What is an Enzyme Unit (U)?

One Enzyme Unit (U) is defined as the amount of enzyme that catalyzes the conversion of 1 micromole (1 µmol) of substrate per minute under standard conditions. The SI unit is the Katal (mol/s), but Units (U) are more commonly used in labs.

How do I calculate activity from Absorbance?

Use the Spectrophotometric Mode. The formula is derived from the Beer-Lambert Law (A = εcl).\nActivity (U/ml) = (ΔA/min × Vt × 1000) / (ε × Vs × l), where ε is the extinction coefficient and l is path length (usually 1 cm).

What is Specific Activity?

Specific Activity is the Enzyme Activity (Units) divided by the total amount of protein (mg) in the sample. It is a measure of enzyme purity. Higher specific activity indicates a purer enzyme preparation.

What corresponds to the Initial Rate ($V_0$)?

The Initial Rate ($V_0$) is the slope of the linear portion of the reaction progress curve (Product vs Time) right at the beginning. This is when substrate is in excess and the reaction is proceeding at its maximum possible speed for that enzyme concentration.

Which Extinction Coefficient should I use?

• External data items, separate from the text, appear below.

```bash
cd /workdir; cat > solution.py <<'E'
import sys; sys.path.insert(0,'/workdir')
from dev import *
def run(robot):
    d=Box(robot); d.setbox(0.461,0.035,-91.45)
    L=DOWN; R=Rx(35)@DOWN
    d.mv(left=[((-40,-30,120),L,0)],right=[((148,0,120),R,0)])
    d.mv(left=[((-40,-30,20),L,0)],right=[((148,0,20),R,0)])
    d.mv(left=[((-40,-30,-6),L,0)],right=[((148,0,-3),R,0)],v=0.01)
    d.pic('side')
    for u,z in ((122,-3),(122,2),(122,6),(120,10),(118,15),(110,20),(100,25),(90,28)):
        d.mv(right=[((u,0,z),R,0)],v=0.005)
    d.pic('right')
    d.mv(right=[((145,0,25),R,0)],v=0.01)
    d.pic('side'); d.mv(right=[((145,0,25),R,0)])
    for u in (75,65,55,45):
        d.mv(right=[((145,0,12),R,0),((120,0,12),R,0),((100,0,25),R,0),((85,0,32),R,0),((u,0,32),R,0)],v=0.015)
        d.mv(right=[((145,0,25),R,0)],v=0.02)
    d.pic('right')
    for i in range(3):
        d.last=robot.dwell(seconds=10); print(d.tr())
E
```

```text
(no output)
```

It depends on your assay. For NADH/NADPH coupled assays (340 nm), use 6220 $M^{-1}cm^{-1}$. For p-Nitrophenol (405 nm), use 18000. For DTNB/Ellman's (412 nm), use 13600.

Why do I need to correct for Path Length?

Standard cuvettes have a path length of 1 cm. However, if you are using a microplate reader, the path length depends on the volume of liquid in the well. You must correct for this, or your calculated concentration will be wrong.